Do tej zabawy zaprosiła mnie
AnaYo z blogu
"O szyciu", było to jakiś czas temu,dzisiaj więc zmobilizowałam się żeby nadrobić tę zaległość.
Zasady skopiowane z jej bloga:
1. Każda oznaczona osoba musi odpowiedzieć na 11 pytań przyznanych im przez ich "Tagger" i odpowiedzieć na nie na swoim blogu.
2. Następnie wybiera 11 nowych osób do tagu i podaje je w swoim poście.
3. Utwórz 11 nowych pytań dla osób oznaczonych w tagu i napisz je w tagowym poście.
4. Wymień w swoim poście osoby, które otagowałaś.

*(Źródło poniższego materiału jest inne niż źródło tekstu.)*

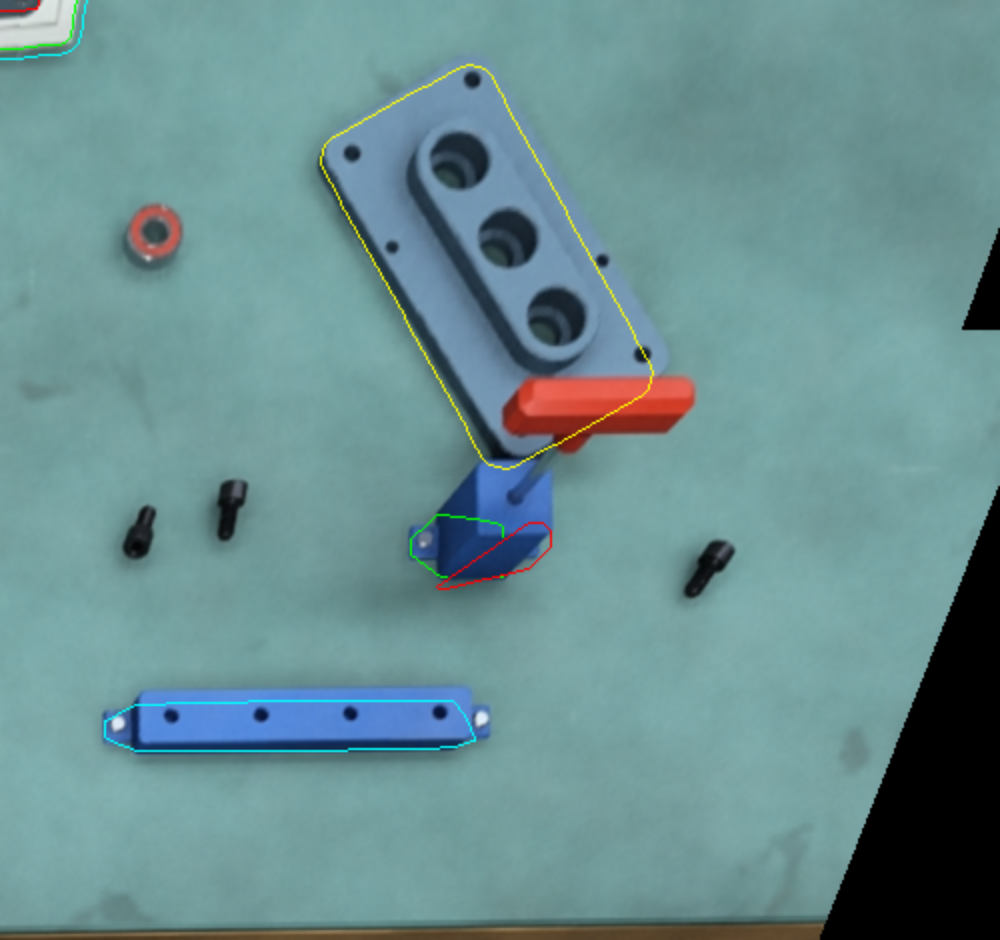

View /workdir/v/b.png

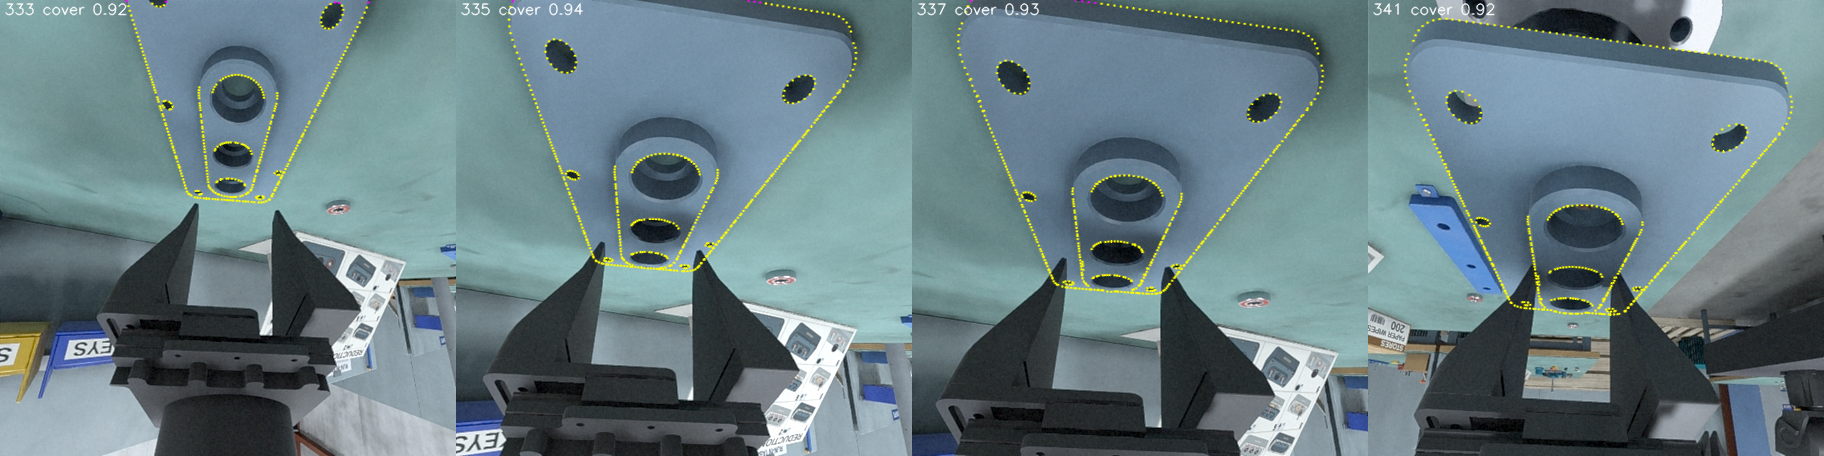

5. Nie oznaczaj ponownie osób, które już są oznakowane.
Oto pytania i odpowiedzi:
1.Śpiew ptaków czy zapach kwiatów? - trudny wybór,bo kocham obie te rzeczy...ale wybieram śpiew ptaków.
2.Góry czy morze? - stanowczo morze,uwielbiam je nawet przy brzydkiej pogodzie,może dlatego,że blisko niego się urodziłam...
3.Jabłko czy gruszka? - jabłuszka pachnące są naj:) Gruszki są dla mnie zbyt ciężkostrawne;)
4.Kropeczki czy krateczki? - kropeczki,bo...biedroneczki są w kropeczki...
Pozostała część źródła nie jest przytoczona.